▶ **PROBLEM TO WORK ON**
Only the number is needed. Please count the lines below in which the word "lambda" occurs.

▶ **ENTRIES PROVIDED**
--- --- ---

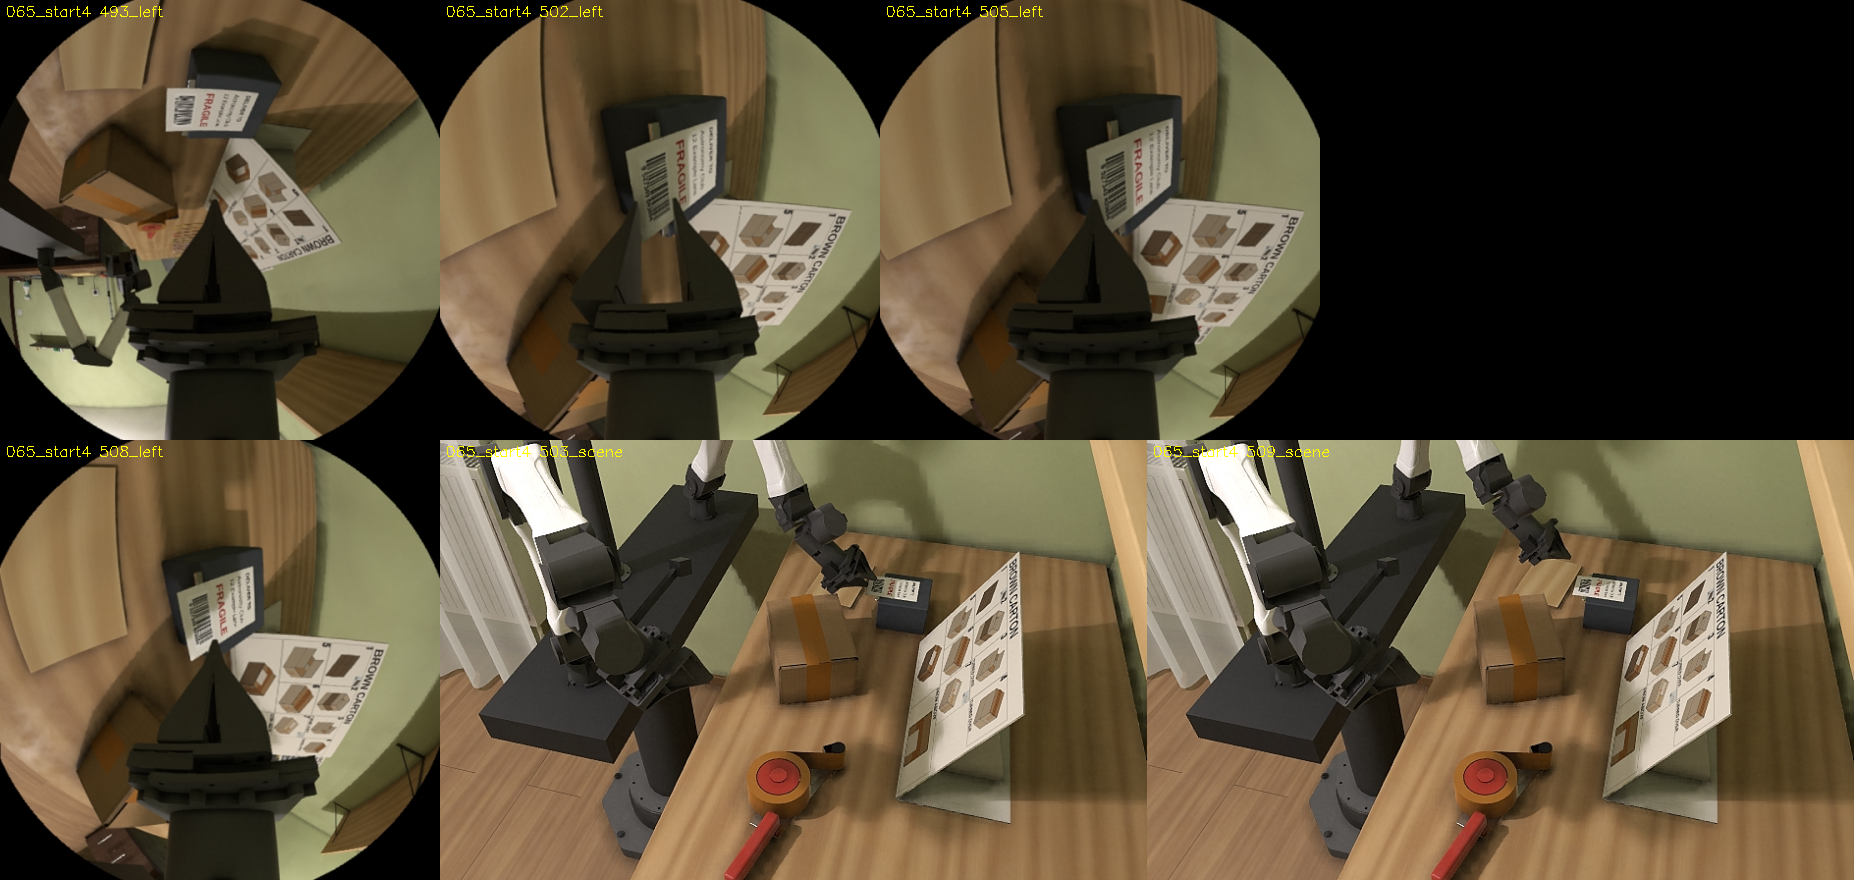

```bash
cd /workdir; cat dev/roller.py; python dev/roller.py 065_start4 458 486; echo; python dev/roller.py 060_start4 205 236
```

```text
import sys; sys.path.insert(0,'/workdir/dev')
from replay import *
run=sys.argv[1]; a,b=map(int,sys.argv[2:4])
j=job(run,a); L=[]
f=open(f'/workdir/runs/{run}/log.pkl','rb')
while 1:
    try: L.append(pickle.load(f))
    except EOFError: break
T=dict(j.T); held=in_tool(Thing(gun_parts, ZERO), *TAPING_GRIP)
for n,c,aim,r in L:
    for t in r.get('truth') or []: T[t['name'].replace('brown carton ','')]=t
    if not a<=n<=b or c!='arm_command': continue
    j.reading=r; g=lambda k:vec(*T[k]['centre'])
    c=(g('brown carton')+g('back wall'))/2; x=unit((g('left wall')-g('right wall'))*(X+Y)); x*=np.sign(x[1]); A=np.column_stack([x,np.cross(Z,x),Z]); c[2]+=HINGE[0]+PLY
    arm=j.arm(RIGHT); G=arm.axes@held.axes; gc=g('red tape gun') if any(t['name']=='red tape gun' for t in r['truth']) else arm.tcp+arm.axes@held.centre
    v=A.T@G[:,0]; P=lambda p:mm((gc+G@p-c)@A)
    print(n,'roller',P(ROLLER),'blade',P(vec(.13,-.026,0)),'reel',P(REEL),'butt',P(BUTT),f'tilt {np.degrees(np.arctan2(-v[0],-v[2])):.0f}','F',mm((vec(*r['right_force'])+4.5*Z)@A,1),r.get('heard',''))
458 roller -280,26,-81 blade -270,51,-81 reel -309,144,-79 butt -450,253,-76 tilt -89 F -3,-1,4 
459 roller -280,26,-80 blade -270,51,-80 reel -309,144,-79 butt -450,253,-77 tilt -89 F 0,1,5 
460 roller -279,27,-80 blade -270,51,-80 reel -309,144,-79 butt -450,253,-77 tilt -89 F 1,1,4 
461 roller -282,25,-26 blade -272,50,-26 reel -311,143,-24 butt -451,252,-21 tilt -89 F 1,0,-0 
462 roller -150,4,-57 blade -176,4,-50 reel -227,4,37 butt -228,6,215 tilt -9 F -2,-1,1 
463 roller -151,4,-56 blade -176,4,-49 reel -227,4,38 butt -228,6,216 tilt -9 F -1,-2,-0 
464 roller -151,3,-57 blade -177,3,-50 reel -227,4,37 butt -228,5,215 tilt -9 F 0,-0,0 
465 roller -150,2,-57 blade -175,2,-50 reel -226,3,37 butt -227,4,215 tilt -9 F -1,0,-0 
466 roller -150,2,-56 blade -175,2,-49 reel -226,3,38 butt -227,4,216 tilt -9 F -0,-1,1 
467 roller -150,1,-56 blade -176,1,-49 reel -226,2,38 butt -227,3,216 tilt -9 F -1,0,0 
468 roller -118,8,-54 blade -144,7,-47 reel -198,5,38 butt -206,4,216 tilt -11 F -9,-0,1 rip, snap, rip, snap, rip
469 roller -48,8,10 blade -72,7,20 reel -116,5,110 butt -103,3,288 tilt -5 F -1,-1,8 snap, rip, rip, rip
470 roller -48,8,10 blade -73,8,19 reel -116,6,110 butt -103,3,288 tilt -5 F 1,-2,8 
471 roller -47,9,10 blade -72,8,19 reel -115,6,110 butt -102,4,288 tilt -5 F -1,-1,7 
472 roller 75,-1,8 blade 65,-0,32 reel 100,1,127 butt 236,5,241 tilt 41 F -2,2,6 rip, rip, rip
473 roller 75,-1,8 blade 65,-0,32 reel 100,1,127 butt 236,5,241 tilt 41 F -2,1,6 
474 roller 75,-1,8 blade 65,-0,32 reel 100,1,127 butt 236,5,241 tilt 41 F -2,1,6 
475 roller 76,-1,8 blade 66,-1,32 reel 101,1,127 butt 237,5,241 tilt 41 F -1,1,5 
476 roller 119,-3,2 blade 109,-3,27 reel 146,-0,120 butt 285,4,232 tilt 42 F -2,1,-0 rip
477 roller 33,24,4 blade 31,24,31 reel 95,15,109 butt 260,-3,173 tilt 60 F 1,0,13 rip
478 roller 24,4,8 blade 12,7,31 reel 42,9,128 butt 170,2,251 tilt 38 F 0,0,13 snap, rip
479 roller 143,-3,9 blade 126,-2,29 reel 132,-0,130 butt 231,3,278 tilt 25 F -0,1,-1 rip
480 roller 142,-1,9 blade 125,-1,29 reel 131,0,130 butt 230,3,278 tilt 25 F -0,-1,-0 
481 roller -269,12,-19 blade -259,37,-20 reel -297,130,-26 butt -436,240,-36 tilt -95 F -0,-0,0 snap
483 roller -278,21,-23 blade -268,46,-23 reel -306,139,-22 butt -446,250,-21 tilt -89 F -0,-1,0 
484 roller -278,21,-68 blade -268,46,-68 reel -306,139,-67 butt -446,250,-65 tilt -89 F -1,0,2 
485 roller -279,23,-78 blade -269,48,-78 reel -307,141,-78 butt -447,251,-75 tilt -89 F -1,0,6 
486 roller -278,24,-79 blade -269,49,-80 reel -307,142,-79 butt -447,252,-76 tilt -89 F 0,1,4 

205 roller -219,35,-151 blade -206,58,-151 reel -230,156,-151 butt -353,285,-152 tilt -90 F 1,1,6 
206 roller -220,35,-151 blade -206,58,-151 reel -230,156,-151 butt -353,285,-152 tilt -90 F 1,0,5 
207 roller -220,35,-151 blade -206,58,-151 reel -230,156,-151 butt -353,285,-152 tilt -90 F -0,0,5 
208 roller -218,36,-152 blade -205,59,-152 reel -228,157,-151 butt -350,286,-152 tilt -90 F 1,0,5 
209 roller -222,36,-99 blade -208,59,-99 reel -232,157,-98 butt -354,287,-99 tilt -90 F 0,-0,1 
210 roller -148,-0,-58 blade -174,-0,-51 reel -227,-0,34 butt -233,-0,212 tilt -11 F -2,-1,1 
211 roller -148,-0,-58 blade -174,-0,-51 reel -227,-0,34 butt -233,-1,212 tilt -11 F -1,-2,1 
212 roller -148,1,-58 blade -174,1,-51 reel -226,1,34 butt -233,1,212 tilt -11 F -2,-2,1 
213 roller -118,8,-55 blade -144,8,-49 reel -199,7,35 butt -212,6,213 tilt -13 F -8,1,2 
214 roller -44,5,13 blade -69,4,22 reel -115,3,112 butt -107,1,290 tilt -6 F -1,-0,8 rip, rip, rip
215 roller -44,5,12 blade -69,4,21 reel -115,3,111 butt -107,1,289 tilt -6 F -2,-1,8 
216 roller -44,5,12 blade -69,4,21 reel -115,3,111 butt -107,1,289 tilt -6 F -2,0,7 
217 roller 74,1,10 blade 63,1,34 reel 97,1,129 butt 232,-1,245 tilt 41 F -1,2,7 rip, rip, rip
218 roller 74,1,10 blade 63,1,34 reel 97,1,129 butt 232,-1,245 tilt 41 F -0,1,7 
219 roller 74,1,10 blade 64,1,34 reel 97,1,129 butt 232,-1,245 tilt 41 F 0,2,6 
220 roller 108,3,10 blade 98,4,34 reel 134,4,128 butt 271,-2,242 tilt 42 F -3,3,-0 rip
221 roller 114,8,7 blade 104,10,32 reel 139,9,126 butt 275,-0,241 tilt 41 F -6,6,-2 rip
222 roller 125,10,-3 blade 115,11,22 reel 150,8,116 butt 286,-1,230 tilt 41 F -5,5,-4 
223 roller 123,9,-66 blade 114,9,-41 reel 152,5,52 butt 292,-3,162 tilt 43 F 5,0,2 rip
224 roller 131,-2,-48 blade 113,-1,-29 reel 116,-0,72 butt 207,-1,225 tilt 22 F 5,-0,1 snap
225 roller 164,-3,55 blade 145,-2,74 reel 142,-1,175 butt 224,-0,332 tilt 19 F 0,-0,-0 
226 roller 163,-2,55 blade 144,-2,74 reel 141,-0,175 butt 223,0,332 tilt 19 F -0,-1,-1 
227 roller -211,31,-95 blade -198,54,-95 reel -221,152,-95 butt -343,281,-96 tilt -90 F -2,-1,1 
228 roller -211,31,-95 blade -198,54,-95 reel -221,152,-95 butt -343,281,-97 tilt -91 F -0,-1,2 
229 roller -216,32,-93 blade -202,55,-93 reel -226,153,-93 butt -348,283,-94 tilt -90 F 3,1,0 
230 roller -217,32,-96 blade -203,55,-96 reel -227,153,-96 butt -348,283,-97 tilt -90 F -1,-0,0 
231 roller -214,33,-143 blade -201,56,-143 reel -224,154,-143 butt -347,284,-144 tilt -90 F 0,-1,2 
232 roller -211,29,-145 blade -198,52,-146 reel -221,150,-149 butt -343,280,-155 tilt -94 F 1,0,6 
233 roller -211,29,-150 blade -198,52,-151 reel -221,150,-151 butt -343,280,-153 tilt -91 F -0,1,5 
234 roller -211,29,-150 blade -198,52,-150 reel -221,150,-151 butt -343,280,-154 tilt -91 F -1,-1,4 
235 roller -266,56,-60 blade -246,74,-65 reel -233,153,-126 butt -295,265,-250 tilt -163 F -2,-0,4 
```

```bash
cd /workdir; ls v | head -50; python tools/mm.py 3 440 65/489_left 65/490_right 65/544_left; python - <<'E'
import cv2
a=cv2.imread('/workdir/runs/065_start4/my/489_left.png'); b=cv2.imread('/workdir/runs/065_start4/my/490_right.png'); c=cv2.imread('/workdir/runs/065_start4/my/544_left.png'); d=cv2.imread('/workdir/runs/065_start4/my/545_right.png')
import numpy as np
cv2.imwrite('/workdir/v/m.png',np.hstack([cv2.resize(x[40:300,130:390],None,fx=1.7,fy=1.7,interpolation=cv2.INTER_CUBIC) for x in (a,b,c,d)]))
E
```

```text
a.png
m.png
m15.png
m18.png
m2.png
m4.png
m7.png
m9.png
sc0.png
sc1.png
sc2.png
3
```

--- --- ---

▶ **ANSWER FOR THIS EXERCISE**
2